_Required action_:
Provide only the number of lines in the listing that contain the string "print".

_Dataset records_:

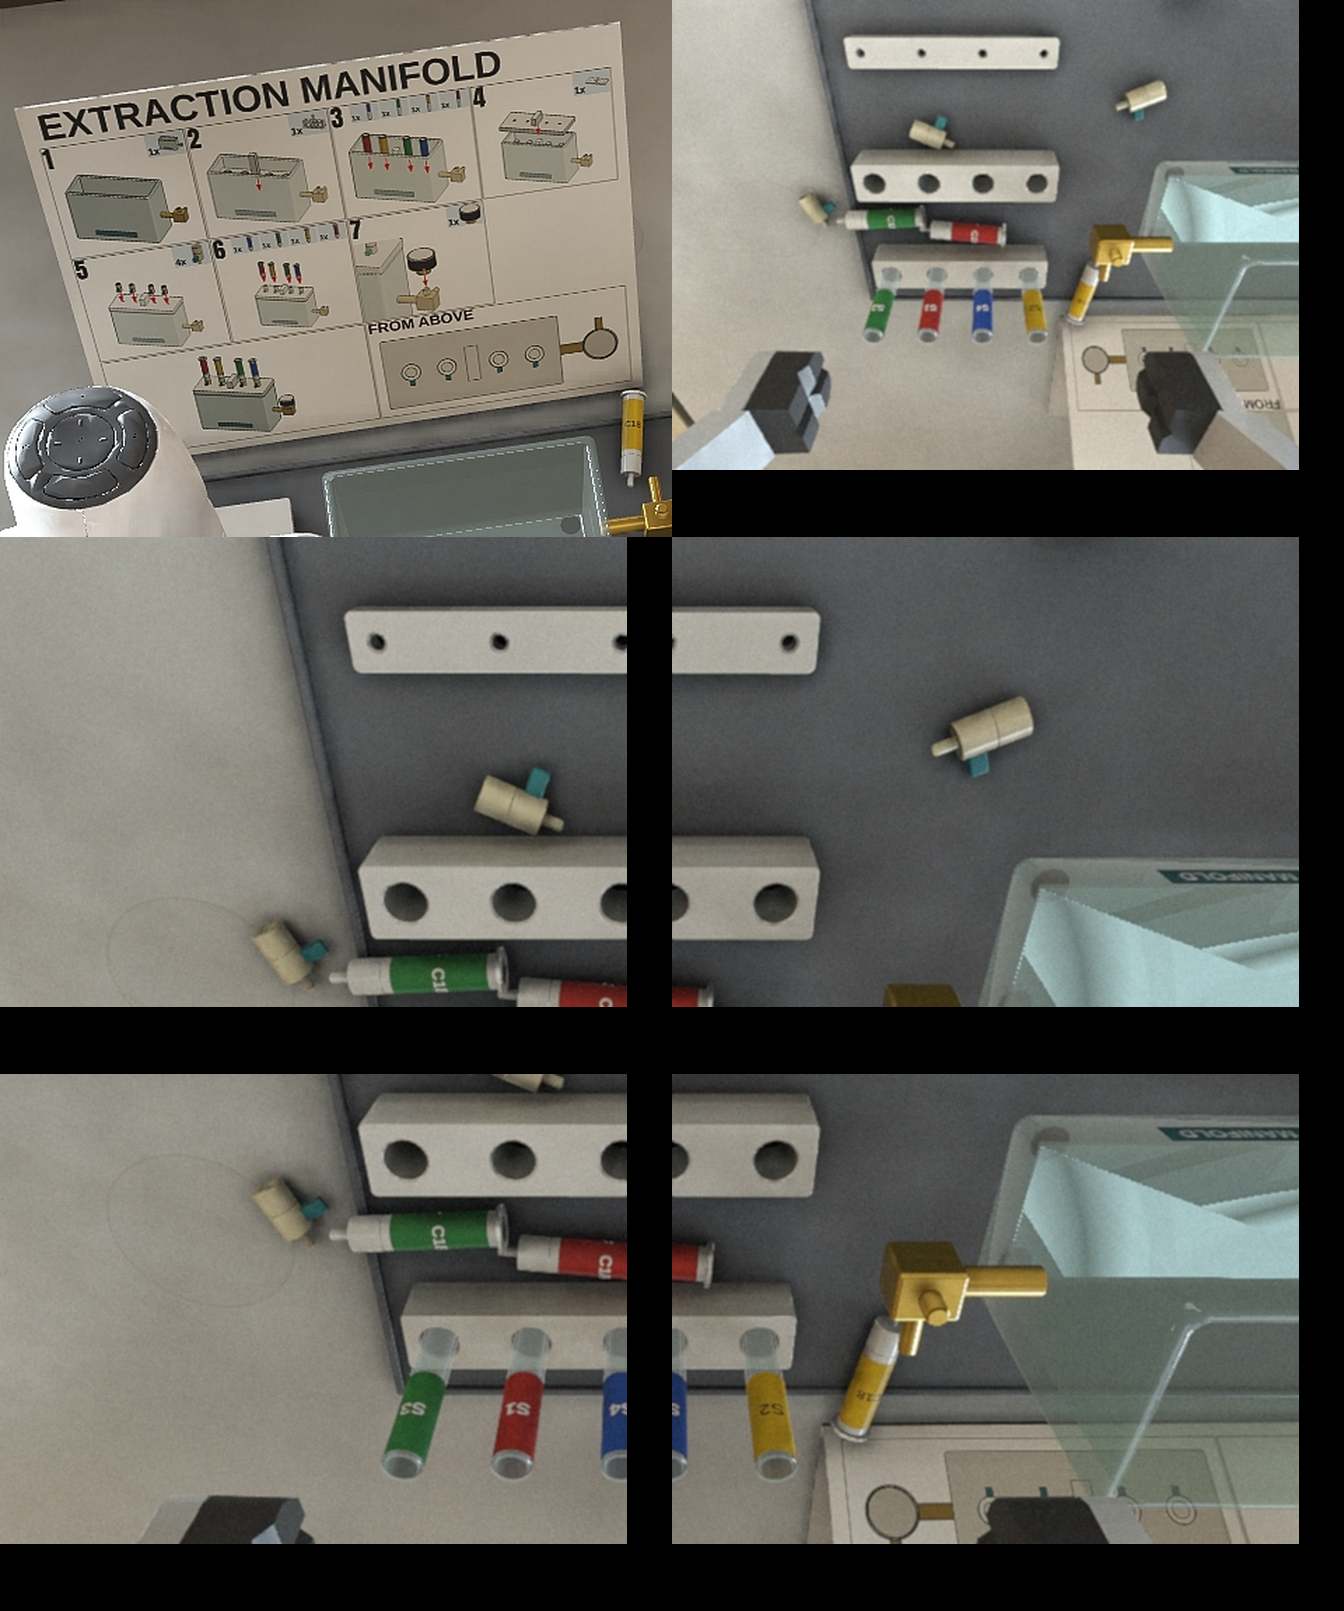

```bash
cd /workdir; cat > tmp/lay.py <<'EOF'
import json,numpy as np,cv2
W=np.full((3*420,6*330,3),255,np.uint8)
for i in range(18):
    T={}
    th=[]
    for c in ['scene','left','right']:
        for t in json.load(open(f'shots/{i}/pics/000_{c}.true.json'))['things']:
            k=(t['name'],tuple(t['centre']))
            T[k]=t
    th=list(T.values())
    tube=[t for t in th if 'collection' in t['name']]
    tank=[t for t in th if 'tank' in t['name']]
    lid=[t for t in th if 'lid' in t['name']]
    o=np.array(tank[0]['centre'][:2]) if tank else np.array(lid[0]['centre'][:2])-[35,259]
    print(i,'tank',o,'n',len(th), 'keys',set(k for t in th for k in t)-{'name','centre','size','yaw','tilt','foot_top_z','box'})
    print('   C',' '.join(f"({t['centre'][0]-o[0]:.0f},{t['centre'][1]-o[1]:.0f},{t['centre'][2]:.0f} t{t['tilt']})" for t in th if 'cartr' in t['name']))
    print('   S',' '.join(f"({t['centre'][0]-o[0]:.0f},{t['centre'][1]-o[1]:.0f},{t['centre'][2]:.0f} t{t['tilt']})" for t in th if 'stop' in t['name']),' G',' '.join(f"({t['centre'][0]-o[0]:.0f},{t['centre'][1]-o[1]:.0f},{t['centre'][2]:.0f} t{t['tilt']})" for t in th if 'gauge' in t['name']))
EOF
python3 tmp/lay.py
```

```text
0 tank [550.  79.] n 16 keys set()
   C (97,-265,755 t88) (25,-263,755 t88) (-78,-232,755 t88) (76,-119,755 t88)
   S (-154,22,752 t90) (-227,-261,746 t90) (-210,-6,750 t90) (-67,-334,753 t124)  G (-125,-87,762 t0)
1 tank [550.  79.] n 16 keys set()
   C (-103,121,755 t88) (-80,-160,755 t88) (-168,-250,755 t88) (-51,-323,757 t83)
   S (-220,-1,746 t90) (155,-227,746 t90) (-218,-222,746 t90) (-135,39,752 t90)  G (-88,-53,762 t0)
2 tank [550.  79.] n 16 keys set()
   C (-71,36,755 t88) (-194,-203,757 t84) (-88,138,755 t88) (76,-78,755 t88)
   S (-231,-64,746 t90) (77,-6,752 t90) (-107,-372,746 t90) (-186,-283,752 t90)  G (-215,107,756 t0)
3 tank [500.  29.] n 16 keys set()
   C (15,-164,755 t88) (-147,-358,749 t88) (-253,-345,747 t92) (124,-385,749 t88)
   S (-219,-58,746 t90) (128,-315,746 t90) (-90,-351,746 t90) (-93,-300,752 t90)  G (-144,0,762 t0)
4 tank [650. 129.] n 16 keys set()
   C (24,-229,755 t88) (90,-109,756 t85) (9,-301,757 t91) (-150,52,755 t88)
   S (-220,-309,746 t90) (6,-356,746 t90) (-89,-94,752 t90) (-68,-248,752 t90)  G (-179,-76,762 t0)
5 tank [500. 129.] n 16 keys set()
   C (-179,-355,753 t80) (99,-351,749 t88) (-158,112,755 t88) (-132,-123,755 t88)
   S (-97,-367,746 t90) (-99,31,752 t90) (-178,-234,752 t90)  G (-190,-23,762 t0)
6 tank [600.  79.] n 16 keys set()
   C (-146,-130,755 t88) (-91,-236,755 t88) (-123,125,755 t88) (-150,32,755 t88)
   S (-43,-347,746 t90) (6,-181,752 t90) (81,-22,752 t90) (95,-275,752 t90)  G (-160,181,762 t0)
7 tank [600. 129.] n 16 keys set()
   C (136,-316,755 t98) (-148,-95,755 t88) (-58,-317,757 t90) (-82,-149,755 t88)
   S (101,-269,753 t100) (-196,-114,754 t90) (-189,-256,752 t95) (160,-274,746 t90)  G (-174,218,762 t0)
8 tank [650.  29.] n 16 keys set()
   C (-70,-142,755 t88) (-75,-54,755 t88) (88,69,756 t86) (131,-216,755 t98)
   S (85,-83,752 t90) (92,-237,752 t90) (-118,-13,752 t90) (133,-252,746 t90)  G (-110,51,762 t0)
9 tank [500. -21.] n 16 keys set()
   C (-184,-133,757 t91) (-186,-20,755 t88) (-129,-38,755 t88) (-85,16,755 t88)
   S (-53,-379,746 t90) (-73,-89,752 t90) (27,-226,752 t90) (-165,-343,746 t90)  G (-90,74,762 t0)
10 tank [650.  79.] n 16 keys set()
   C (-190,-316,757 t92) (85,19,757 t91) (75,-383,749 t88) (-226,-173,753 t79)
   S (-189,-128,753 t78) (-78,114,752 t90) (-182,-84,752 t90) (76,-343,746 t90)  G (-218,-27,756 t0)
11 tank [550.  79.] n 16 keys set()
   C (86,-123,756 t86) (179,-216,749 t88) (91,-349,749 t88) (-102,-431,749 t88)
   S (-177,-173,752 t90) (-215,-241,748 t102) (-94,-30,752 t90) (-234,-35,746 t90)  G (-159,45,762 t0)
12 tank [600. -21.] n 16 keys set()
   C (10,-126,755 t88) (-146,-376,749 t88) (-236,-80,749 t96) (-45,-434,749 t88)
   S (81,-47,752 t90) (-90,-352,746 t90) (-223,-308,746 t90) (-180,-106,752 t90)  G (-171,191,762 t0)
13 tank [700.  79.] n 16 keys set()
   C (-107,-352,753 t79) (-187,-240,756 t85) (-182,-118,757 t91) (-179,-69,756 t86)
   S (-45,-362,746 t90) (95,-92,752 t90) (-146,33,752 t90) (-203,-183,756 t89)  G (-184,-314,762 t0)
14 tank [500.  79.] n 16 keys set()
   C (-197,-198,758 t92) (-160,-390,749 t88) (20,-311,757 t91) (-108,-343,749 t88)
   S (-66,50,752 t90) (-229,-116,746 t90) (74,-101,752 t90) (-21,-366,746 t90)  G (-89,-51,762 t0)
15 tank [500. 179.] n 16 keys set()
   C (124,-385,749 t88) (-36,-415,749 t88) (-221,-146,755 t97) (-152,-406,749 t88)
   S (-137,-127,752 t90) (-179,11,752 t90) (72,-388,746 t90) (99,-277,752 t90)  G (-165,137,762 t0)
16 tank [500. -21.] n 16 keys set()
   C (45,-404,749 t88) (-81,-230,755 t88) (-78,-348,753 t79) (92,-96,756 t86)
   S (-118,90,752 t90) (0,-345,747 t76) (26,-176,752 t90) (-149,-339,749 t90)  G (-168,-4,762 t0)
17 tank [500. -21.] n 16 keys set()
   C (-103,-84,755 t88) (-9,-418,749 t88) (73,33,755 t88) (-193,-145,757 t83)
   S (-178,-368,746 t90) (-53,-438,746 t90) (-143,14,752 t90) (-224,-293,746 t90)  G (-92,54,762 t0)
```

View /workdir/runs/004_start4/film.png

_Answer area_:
3